The stock is up 5.5% since reporting and currently trades at $169.62.
Read our full, actionable report on Texas Roadhouse here, it’s free for active Edge members.
Brinker International (NYSE: EAT)
Founded by Norman Brinker in Dallas, Brinker International (NYSE: EAT) is a casual restaurant chain that operates the Chili’s, Maggiano’s Little Italy, and It’s Just Wings banners.
Brinker International reported revenues of $1.35 billion, up 18.5% year on year. This print surpassed analysts’ expectations by 1.3%. Aside from that, it was a satisfactory quarter as it also produced an impressive beat of analysts’ same-store sales estimates but full-year revenue guidance slightly missing analysts’ expectations.
Brinker International had the weakest full-year guidance update among its peers. The stock is up 15.7% since reporting and currently trades at $143.71.

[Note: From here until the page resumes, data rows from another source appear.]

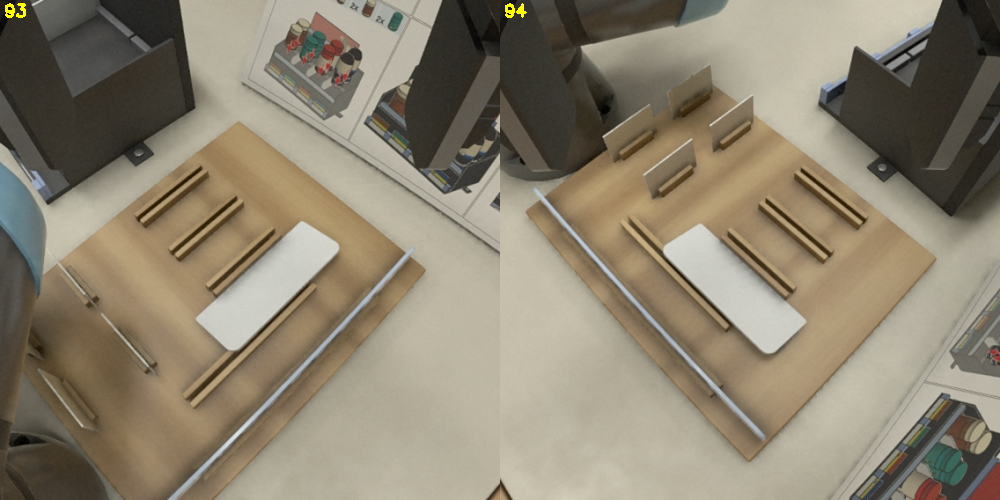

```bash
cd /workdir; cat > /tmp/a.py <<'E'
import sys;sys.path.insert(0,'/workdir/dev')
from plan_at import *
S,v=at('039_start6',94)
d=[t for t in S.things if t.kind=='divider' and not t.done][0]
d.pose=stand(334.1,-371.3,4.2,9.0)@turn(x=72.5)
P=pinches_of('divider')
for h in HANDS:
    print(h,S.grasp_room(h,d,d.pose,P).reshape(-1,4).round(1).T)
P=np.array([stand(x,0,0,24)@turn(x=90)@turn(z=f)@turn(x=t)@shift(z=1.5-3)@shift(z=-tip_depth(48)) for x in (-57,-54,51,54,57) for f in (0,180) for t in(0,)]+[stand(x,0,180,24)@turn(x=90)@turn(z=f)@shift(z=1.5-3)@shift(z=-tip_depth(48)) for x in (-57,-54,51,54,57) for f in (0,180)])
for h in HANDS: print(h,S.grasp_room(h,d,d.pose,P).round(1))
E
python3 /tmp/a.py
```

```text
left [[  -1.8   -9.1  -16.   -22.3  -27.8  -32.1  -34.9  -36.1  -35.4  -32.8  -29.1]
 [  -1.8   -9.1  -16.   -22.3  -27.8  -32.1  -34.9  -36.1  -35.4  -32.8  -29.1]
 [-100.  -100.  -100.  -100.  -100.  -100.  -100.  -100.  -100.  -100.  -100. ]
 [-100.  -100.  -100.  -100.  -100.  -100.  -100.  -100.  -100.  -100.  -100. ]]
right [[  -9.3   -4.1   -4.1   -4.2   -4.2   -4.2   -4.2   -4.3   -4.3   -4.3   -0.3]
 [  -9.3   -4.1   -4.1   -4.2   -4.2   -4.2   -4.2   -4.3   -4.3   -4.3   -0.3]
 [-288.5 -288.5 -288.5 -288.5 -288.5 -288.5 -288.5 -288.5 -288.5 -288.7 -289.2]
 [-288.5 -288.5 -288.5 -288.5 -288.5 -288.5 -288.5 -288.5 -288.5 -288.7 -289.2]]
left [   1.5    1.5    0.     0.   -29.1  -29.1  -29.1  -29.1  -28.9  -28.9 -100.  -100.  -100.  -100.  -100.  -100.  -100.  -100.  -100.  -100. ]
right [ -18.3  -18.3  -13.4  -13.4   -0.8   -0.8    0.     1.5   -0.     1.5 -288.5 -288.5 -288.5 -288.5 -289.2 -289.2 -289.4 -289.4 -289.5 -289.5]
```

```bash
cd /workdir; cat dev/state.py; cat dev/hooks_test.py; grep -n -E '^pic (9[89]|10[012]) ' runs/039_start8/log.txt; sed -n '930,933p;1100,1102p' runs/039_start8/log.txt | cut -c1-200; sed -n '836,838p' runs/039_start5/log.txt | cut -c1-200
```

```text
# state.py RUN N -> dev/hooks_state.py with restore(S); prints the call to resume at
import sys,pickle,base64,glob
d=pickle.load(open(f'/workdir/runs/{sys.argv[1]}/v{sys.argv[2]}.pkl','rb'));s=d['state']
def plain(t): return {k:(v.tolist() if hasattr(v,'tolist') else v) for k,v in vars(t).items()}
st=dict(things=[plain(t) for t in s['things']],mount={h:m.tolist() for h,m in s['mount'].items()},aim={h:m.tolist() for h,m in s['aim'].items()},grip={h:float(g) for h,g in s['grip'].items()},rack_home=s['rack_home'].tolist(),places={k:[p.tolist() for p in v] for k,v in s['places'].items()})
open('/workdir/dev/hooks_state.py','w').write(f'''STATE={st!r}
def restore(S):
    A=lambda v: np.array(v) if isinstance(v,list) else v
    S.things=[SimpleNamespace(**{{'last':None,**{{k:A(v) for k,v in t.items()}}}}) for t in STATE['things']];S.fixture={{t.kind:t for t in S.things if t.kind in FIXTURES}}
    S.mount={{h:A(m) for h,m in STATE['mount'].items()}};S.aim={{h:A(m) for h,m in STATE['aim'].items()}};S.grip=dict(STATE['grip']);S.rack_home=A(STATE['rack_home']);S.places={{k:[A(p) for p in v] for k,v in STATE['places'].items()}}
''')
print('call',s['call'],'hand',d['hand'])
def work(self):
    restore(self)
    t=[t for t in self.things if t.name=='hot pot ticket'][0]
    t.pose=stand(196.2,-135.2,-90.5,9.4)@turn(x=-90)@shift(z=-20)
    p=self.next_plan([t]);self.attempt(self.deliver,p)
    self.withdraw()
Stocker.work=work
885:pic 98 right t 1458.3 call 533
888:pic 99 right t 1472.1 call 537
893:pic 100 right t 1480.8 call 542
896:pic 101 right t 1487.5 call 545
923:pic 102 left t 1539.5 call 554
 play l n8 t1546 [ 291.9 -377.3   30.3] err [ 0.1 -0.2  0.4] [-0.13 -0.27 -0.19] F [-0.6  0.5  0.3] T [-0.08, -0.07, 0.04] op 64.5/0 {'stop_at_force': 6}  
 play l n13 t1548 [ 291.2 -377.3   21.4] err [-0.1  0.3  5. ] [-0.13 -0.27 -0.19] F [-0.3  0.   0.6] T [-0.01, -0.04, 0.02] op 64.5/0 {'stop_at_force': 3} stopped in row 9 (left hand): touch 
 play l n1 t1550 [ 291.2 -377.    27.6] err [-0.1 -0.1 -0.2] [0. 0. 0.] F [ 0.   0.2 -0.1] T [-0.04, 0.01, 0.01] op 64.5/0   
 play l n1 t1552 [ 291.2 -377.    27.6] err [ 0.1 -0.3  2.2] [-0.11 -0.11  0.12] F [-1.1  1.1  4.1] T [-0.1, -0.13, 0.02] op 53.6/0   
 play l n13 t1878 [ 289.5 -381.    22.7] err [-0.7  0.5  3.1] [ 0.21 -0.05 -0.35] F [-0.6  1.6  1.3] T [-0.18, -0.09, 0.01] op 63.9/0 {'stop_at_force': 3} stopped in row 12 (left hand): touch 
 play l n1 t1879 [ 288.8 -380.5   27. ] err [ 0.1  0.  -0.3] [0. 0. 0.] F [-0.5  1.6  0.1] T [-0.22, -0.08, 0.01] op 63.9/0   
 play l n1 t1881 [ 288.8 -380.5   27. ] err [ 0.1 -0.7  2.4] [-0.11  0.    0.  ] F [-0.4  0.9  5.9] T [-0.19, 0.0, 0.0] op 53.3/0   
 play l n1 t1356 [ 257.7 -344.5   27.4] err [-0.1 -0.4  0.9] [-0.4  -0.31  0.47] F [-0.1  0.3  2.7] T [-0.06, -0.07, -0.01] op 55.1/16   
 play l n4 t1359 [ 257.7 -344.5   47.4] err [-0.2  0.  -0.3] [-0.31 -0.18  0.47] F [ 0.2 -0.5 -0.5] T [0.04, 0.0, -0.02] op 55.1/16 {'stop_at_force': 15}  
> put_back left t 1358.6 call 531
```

Read our full, actionable report on Brinker International here, it’s free for active Edge members.
Market Update
Thanks to the Fed’s series of rate hikes in 2022 and 2023, inflation has cooled significantly from its post-pandemic highs, drawing closer to the 2% goal. This disinflation has occurred without severely impacting economic growth, suggesting the success of a soft landing. The stock market thrived in 2024, spurred by recent rate cuts (0.5% in September and 0.25% in November), and a notable surge followed Donald Trump’s presidential election win in November, propelling indices to historic highs. Nonetheless, the outlook for 2025 remains clouded by potential trade policy changes and corporate tax discussions, which could impact business confidence and growth. The path forward holds both optimism and caution as new policies take shape.